Other problems with the Senate ‘solution’

Firstly, we have the Senate thinking that counties are not carrying out this recruitment function properly – so let’s take it away from them.  Apparently this approach would apply to all counties including those that have managed to meet the CGA standard. That hardly seems fair.

Secondly, the idea that county staff should be able to be transferred has nothing to do with the ethnicity question and would be a further reduction of county powers.

Thirdly, devolution is still relatively new, and many errors are made at the national and county levels. I suggest that taking away a function is not the best way of teaching or encouraging a body to exercise it properly.

Alternative approaches

Article 190 requires that law should provide for the national government to take over a function that a county is unable to perform satisfactorily, but only temporarily. (This is done by section 121 of the CGA.) And the Senate (as protector of county government) could stop this at any time. The emphasis is on making sure that counties are able – and if necessary, pushed – to carry out their functions in accordance with the constitution.

Maybe – as part of the project of assisting counties – the law could provide that, temporarily, appointments in a county (or some of them) might be required to be approved by the PSC. The county would advertise, interview and decide, but that decision would not become valid, at least for a while, unless ratified by the PSC.

Even without using Article 190, agencies such as the PSC and NCIC could assist county governments in the development of their recruitment processes. The Senate committee report does propose that the Senate should work with counties on this issue. It would no doubt help if counties were not required to appoint a disproportionate number of people from outside their dominant community.

A set of guidelines for affirmative action in recruitment by counties could be developed.

The function of a county government is to serve the people of that county. And the people of the county should try to monitor what their government is doing.
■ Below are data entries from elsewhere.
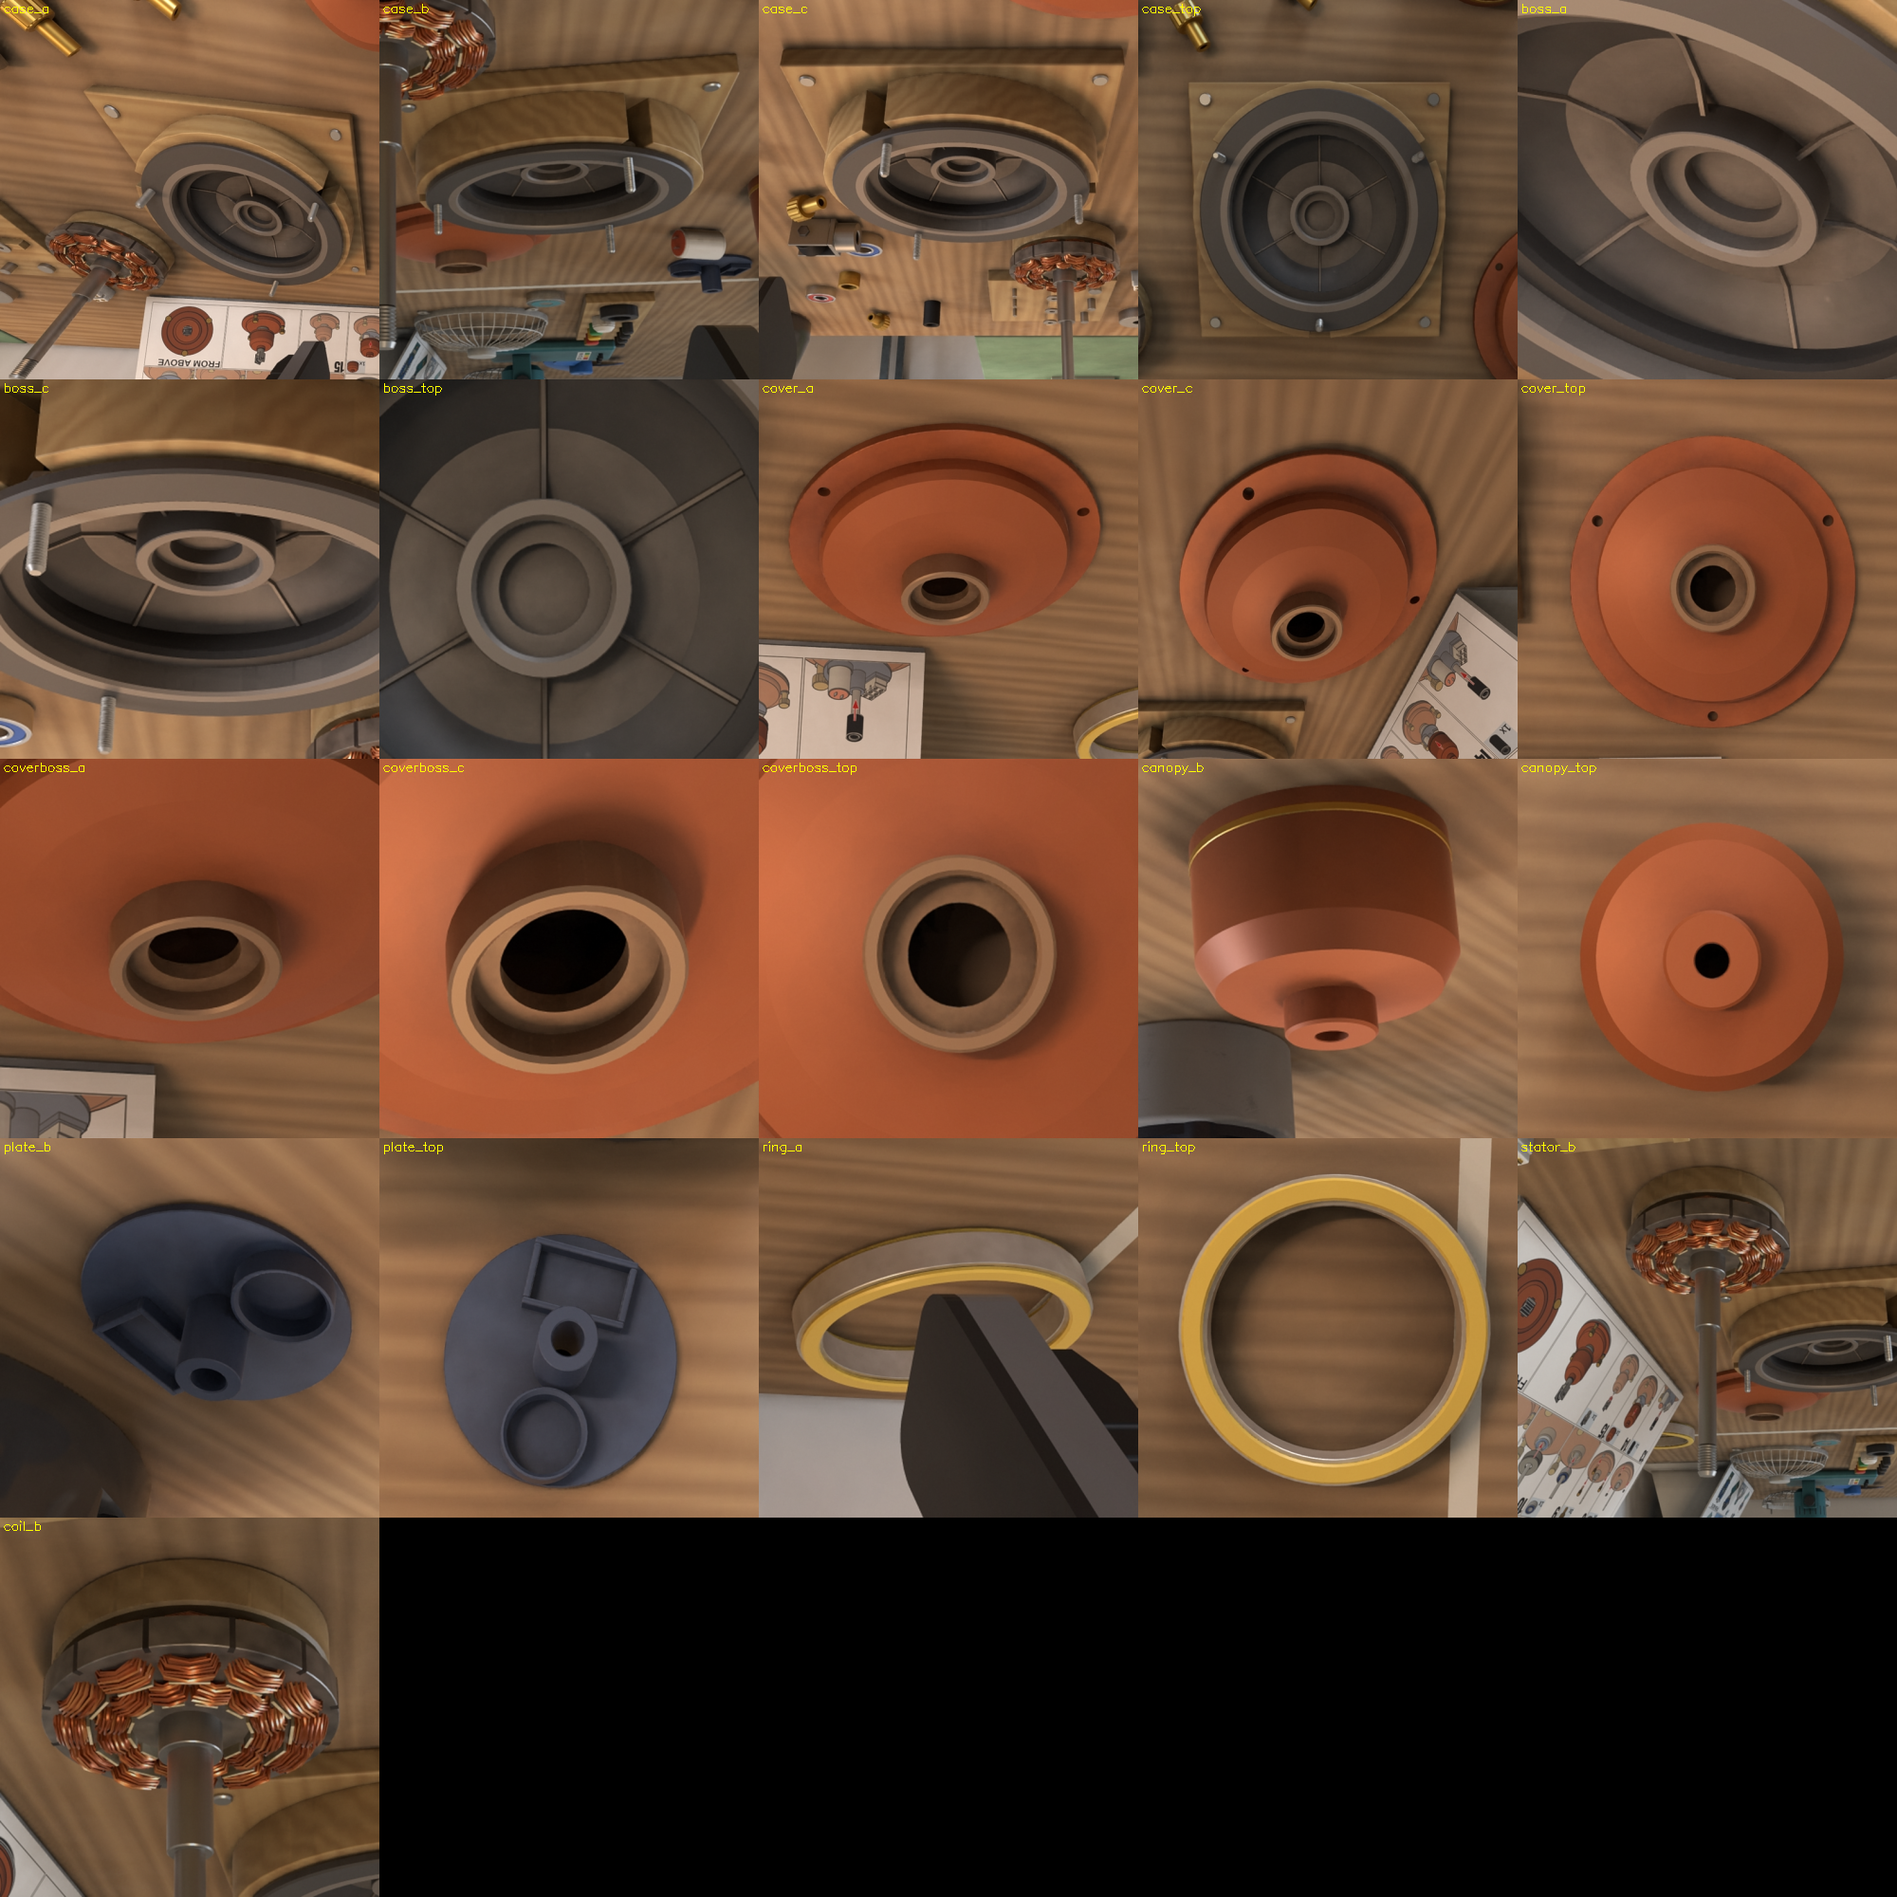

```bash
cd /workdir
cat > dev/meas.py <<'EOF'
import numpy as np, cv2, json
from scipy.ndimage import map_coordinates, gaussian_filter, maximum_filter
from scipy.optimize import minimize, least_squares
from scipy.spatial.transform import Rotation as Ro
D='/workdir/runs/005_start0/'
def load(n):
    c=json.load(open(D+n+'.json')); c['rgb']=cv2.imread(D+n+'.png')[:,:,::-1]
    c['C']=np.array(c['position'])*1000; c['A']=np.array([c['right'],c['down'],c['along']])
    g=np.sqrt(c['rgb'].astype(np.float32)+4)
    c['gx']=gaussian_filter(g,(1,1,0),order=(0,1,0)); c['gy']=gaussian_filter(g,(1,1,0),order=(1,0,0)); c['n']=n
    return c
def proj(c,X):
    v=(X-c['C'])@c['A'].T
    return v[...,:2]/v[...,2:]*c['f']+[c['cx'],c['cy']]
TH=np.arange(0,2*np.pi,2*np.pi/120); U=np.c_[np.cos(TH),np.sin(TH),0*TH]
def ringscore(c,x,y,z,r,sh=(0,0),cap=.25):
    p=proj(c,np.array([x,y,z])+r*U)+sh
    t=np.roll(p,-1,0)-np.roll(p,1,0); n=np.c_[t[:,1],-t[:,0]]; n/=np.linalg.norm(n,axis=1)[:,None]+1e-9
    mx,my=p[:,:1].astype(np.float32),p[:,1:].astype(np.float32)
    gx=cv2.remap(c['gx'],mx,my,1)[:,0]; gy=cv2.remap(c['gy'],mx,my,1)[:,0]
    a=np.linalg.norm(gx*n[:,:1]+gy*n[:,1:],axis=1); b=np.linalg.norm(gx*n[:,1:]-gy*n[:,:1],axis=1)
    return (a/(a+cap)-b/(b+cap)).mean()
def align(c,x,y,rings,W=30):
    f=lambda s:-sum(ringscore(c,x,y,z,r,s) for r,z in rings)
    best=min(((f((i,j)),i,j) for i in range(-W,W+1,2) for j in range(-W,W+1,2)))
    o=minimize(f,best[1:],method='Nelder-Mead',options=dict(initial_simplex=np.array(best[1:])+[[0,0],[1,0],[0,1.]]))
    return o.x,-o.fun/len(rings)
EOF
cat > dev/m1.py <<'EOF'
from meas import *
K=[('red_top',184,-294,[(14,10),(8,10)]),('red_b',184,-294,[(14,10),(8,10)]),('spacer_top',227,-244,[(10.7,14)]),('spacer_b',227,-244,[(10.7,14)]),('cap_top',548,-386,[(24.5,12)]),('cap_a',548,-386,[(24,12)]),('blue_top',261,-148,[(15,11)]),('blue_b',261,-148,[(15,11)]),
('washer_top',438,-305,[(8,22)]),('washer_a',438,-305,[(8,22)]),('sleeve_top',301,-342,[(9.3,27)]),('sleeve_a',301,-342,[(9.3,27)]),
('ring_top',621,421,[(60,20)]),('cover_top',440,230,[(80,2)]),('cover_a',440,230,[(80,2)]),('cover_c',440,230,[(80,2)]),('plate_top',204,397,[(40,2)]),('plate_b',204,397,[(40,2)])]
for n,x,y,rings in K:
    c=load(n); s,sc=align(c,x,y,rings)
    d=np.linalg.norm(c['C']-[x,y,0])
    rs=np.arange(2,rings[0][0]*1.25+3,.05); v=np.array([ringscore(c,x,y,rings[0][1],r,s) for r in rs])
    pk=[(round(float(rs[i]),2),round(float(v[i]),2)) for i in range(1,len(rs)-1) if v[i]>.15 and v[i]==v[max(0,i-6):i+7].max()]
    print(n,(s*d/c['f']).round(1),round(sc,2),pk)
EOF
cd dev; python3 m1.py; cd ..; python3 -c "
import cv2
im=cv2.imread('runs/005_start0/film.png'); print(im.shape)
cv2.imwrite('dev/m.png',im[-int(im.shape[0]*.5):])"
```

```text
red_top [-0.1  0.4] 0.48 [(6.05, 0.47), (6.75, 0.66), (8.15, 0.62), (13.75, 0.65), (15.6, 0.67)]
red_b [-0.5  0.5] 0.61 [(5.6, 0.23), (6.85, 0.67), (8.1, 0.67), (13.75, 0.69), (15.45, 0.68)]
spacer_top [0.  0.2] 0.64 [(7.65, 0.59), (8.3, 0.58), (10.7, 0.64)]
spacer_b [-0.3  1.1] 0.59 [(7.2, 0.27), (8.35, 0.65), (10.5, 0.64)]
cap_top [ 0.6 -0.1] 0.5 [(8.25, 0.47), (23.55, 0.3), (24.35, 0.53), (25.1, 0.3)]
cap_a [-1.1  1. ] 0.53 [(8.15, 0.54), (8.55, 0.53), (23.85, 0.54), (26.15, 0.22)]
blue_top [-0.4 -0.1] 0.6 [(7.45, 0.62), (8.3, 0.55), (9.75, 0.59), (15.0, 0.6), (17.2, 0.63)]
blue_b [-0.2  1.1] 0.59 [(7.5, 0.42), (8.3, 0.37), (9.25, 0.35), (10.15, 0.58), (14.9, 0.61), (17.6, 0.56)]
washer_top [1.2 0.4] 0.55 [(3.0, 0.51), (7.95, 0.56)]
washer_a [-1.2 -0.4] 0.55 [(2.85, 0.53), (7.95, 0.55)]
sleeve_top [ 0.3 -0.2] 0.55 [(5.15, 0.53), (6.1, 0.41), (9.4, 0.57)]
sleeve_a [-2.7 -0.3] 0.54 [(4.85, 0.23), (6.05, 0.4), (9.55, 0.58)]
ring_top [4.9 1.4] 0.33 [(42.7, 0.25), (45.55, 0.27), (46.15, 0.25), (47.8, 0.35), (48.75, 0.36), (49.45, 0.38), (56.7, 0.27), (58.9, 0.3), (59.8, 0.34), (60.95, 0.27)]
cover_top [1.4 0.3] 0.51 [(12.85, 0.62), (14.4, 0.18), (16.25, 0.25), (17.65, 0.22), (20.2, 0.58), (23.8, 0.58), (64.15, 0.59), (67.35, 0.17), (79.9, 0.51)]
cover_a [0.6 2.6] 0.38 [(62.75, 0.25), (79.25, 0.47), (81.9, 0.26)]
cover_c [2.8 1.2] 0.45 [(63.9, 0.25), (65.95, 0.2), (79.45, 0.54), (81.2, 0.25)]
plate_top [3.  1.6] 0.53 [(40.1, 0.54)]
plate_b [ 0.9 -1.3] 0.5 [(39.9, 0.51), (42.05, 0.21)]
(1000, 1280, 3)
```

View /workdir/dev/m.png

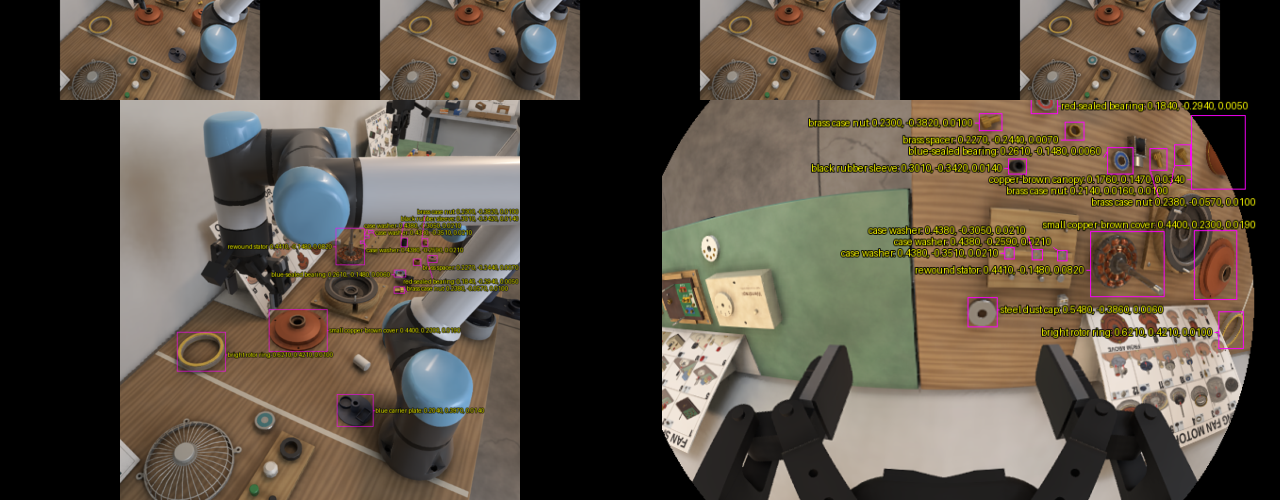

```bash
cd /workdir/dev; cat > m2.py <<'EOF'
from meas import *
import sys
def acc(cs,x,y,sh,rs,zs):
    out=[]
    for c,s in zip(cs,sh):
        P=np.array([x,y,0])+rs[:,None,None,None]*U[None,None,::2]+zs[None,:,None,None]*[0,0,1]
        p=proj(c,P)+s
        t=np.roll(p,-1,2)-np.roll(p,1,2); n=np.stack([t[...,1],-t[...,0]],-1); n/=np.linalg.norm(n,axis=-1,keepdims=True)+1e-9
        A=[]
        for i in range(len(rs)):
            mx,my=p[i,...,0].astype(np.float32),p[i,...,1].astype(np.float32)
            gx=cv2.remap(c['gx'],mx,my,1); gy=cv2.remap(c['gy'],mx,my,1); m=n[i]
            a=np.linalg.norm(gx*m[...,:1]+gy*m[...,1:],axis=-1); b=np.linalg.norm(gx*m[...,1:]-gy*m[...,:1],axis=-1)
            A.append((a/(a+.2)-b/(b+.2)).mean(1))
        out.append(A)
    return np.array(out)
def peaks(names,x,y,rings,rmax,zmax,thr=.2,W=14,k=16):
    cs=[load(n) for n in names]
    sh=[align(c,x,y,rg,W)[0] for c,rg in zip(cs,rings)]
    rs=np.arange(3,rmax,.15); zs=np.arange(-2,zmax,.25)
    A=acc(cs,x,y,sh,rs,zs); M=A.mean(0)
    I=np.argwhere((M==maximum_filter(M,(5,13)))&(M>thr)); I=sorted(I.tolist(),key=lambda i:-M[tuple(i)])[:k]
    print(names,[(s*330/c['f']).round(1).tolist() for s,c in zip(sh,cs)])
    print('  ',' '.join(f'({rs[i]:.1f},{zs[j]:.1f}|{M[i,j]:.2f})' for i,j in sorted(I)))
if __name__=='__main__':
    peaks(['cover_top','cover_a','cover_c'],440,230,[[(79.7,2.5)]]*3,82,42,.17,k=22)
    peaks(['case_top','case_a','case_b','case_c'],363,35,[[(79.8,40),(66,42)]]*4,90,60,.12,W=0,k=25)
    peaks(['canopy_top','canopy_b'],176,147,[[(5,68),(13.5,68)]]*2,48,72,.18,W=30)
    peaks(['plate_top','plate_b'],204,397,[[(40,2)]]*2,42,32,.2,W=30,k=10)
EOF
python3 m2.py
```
For a member of a small minority in a county it is not easy to object effectively if their community is essentially ignored in recruitment. But there are things than can be done: access to information requests to know what the situation is, and complaints to the National Gender and Equality Commission once they have the information, for example

Wider issues

It is depressing to see senators unaware of what the constitution says, or, more likely, not caring. Too often government, including lawmakers, do not seem to understand the constitution.

The infamous parliamentary select committee that mutilated the constitution draft in 2010 introduced the idea of Senate overseeing national revenue allocated to counties (extended by the Supreme Court to all revenue).  This weakened county government and the role of county assemblies. And it introduced some tension between Senate and the very system they were supposed to support.

Further, counties are constantly being blamed for things that are common at national government level, like corruption – or, here, for ethnicity in appointments.

Finally, lying behind this proposal seems to be something sadly common at the national level: not accepting that county governments are just that – governments. Counties are not the old local authorities that were under the national thumb. It is particularly depressing to see senators nibbling away at devolution, which it is their function to protect and foster.